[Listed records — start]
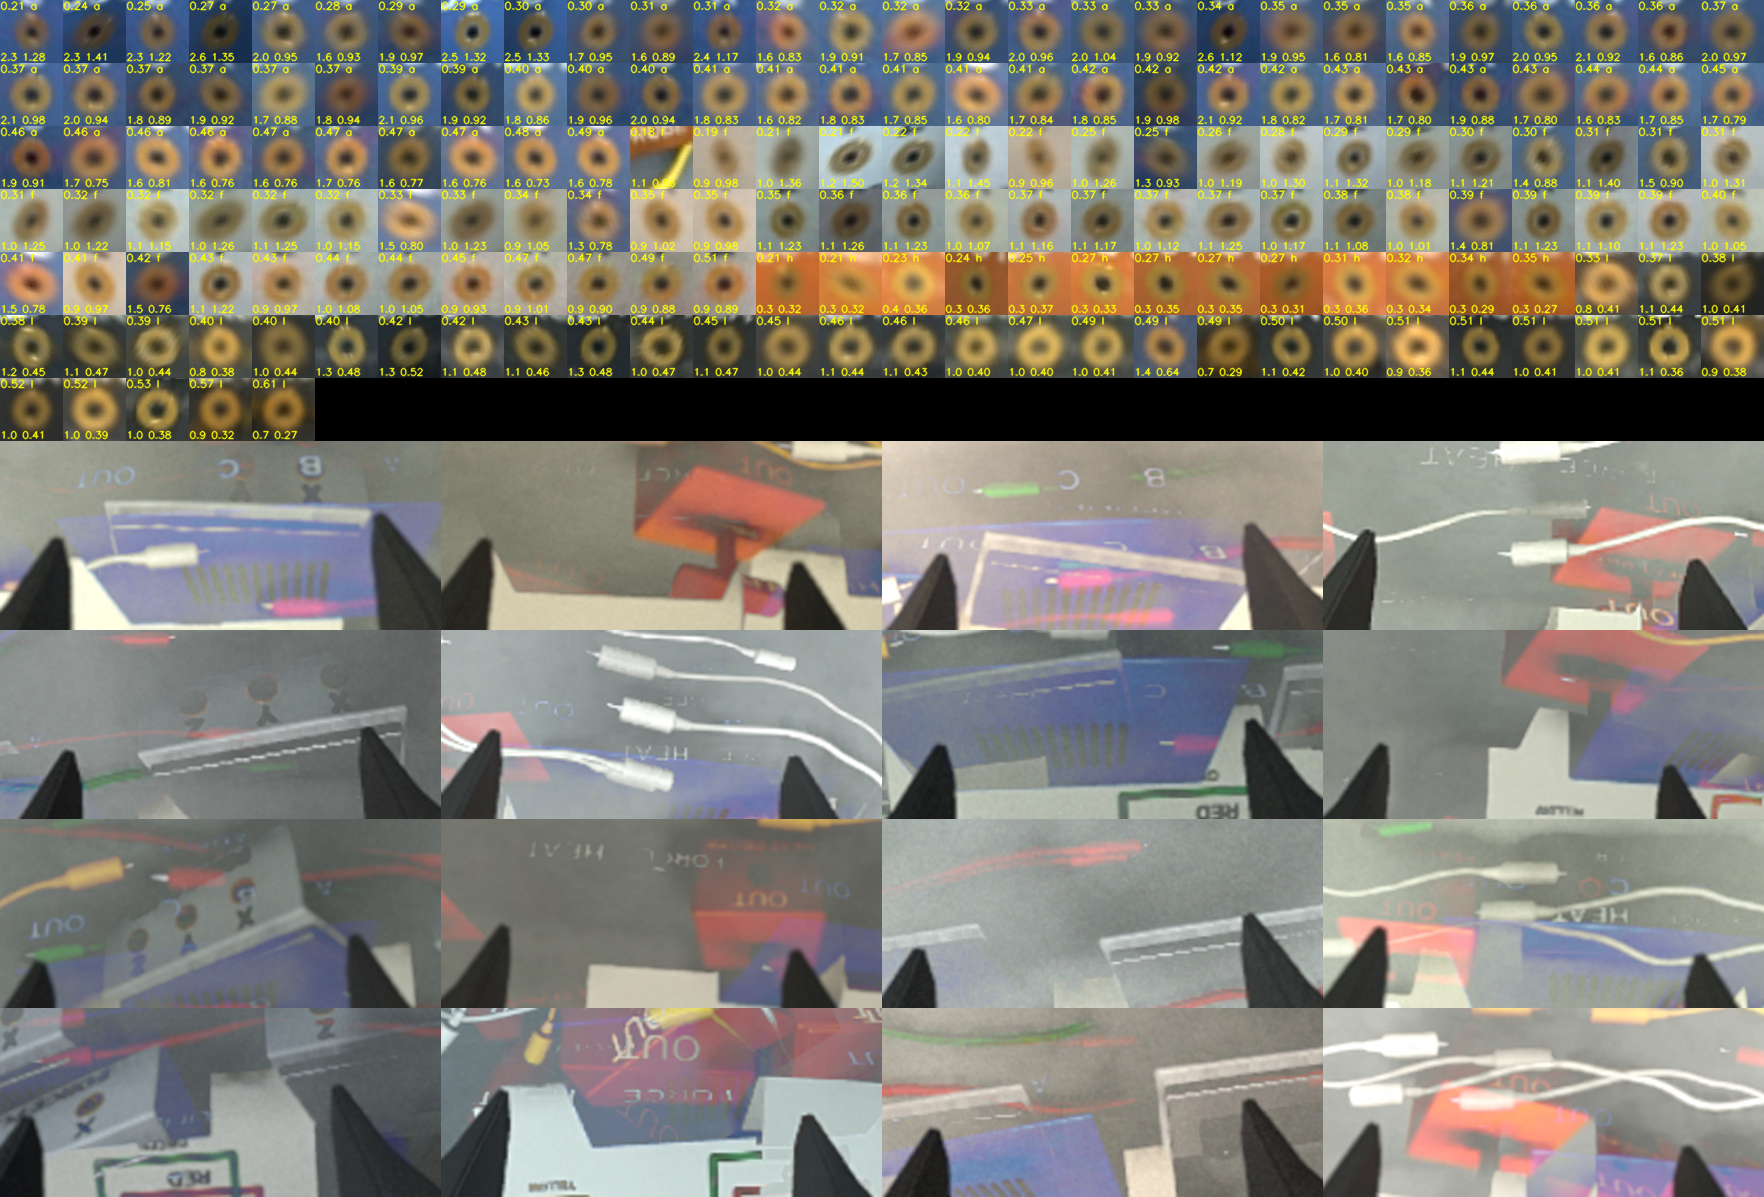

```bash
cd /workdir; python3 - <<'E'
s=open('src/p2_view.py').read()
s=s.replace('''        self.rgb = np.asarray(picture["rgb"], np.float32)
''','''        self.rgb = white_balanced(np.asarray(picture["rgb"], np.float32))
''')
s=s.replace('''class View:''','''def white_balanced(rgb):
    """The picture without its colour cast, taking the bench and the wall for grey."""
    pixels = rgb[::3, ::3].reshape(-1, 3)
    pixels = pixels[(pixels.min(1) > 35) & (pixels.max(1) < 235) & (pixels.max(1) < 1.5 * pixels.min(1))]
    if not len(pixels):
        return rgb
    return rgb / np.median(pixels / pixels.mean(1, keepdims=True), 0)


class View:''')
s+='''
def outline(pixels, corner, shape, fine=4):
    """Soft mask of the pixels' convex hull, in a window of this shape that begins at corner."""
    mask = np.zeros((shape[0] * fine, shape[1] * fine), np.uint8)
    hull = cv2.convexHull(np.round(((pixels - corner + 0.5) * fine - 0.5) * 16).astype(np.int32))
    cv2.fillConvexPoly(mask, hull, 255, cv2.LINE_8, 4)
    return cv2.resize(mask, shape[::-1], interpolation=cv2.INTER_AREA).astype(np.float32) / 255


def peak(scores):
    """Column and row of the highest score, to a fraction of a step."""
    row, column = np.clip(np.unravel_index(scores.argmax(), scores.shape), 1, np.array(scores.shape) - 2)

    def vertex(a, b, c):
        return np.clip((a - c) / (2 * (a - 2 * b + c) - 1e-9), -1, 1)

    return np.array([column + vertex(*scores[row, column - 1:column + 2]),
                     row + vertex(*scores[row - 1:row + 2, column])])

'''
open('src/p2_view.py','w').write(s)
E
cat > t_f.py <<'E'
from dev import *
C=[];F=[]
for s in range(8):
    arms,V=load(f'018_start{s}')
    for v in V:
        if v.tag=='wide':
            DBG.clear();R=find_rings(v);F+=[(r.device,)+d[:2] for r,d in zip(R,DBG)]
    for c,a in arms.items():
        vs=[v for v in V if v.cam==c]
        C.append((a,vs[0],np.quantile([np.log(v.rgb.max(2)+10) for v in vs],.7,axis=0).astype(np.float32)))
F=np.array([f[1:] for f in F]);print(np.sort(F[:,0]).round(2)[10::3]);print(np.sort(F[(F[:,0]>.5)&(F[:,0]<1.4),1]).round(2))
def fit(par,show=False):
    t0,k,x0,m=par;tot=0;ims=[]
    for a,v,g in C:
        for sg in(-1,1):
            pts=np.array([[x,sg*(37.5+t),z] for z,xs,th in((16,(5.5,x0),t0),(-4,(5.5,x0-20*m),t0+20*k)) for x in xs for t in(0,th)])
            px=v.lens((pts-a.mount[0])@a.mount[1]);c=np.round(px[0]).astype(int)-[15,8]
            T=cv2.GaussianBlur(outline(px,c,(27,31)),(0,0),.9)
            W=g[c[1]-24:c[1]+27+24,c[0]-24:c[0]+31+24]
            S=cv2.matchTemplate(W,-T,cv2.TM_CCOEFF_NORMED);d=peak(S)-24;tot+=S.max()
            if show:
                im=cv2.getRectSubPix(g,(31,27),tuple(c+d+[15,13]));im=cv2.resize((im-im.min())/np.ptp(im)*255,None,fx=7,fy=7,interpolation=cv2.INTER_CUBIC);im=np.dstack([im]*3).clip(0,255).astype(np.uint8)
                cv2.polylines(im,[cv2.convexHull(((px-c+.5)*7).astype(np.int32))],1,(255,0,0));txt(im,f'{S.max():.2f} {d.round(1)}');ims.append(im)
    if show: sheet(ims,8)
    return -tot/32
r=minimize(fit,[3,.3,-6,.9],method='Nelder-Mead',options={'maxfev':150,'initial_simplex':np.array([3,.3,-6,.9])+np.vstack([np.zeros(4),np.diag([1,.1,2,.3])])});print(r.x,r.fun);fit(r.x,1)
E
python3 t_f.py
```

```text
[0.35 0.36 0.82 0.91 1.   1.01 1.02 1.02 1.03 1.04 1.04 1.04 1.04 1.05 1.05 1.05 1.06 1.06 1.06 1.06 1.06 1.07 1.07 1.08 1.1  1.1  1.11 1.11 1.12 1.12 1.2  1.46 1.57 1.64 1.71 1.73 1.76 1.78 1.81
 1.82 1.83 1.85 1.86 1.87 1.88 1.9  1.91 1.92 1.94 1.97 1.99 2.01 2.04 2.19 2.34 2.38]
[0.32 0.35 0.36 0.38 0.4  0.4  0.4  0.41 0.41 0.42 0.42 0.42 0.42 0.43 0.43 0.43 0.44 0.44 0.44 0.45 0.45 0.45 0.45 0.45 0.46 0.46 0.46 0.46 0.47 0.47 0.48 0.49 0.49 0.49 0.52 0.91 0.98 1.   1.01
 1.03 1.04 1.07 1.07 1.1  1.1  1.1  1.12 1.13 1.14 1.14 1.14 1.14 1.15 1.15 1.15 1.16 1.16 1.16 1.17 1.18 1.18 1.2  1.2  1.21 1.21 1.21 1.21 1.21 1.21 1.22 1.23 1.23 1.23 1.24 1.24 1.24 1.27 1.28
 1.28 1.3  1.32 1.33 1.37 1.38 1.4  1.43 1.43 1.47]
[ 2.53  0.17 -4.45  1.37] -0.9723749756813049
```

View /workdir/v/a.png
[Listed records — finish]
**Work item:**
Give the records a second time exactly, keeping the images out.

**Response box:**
```bash
cd /workdir; python3 - <<'E'
s=open('src/p2_view.py').read()
s=s.replace('''        self.rgb = np.asarray(picture["rgb"], np.float32)
''','''        self.rgb = white_balanced(np.asarray(picture["rgb"], np.float32))
''')
s=s.replace('''class View:''','''def white_balanced(rgb):
    """The picture without its colour cast, taking the bench and the wall for grey."""
    pixels = rgb[::3, ::3].reshape(-1, 3)
    pixels = pixels[(pixels.min(1) > 35) & (pixels.max(1) < 235) & (pixels.max(1) < 1.5 * pixels.min(1))]
    if not len(pixels):
        return rgb
    return rgb / np.median(pixels / pixels.mean(1, keepdims=True), 0)


class View:''')
s+='''
def outline(pixels, corner, shape, fine=4):
    """Soft mask of the pixels' convex hull, in a window of this shape that begins at corner."""
    mask = np.zeros((shape[0] * fine, shape[1] * fine), np.uint8)
    hull = cv2.convexHull(np.round(((pixels - corner + 0.5) * fine - 0.5) * 16).astype(np.int32))
    cv2.fillConvexPoly(mask, hull, 255, cv2.LINE_8, 4)
    return cv2.resize(mask, shape[::-1], interpolation=cv2.INTER_AREA).astype(np.float32) / 255


def peak(scores):
    """Column and row of the highest score, to a fraction of a step."""
    row, column = np.clip(np.unravel_index(scores.argmax(), scores.shape), 1, np.array(scores.shape) - 2)

    def vertex(a, b, c):
        return np.clip((a - c) / (2 * (a - 2 * b + c) - 1e-9), -1, 1)

    return np.array([column + vertex(*scores[row, column - 1:column + 2]),
                     row + vertex(*scores[row - 1:row + 2, column])])

'''
open('src/p2_view.py','w').write(s)
E
cat > t_f.py <<'E'
from dev import *
C=[];F=[]
for s in range(8):
    arms,V=load(f'018_start{s}')
    for v in V:
        if v.tag=='wide':
            DBG.clear();R=find_rings(v);F+=[(r.device,)+d[:2] for r,d in zip(R,DBG)]
    for c,a in arms.items():
        vs=[v for v in V if v.cam==c]
        C.append((a,vs[0],np.quantile([np.log(v.rgb.max(2)+10) for v in vs],.7,axis=0).astype(np.float32)))
F=np.array([f[1:] for f in F]);print(np.sort(F[:,0]).round(2)[10::3]);print(np.sort(F[(F[:,0]>.5)&(F[:,0]<1.4),1]).round(2))
def fit(par,show=False):
    t0,k,x0,m=par;tot=0;ims=[]
    for a,v,g in C:
        for sg in(-1,1):
            pts=np.array([[x,sg*(37.5+t),z] for z,xs,th in((16,(5.5,x0),t0),(-4,(5.5,x0-20*m),t0+20*k)) for x in xs for t in(0,th)])
            px=v.lens((pts-a.mount[0])@a.mount[1]);c=np.round(px[0]).astype(int)-[15,8]
            T=cv2.GaussianBlur(outline(px,c,(27,31)),(0,0),.9)
            W=g[c[1]-24:c[1]+27+24,c[0]-24:c[0]+31+24]
            S=cv2.matchTemplate(W,-T,cv2.TM_CCOEFF_NORMED);d=peak(S)-24;tot+=S.max()
            if show:
                im=cv2.getRectSubPix(g,(31,27),tuple(c+d+[15,13]));im=cv2.resize((im-im.min())/np.ptp(im)*255,None,fx=7,fy=7,interpolation=cv2.INTER_CUBIC);im=np.dstack([im]*3).clip(0,255).astype(np.uint8)
                cv2.polylines(im,[cv2.convexHull(((px-c+.5)*7).astype(np.int32))],1,(255,0,0));txt(im,f'{S.max():.2f} {d.round(1)}');ims.append(im)
    if show: sheet(ims,8)
    return -tot/32
r=minimize(fit,[3,.3,-6,.9],method='Nelder-Mead',options={'maxfev':150,'initial_simplex':np.array([3,.3,-6,.9])+np.vstack([np.zeros(4),np.diag([1,.1,2,.3])])});print(r.x,r.fun);fit(r.x,1)
E
python3 t_f.py
```

```text
[0.35 0.36 0.82 0.91 1.   1.01 1.02 1.02 1.03 1.04 1.04 1.04 1.04 1.05 1.05 1.05 1.06 1.06 1.06 1.06 1.06 1.07 1.07 1.08 1.1  1.1  1.11 1.11 1.12 1.12 1.2  1.46 1.57 1.64 1.71 1.73 1.76 1.78 1.81
 1.82 1.83 1.85 1.86 1.87 1.88 1.9  1.91 1.92 1.94 1.97 1.99 2.01 2.04 2.19 2.34 2.38]
[0.32 0.35 0.36 0.38 0.4  0.4  0.4  0.41 0.41 0.42 0.42 0.42 0.42 0.43 0.43 0.43 0.44 0.44 0.44 0.45 0.45 0.45 0.45 0.45 0.46 0.46 0.46 0.46 0.47 0.47 0.48 0.49 0.49 0.49 0.52 0.91 0.98 1.   1.01
 1.03 1.04 1.07 1.07 1.1  1.1  1.1  1.12 1.13 1.14 1.14 1.14 1.14 1.15 1.15 1.15 1.16 1.16 1.16 1.17 1.18 1.18 1.2  1.2  1.21 1.21 1.21 1.21 1.21 1.21 1.22 1.23 1.23 1.23 1.24 1.24 1.24 1.27 1.28
 1.28 1.3  1.32 1.33 1.37 1.38 1.4  1.43 1.43 1.47]
[ 2.53  0.17 -4.45  1.37] -0.9723749756813049
```

View /workdir/v/a.png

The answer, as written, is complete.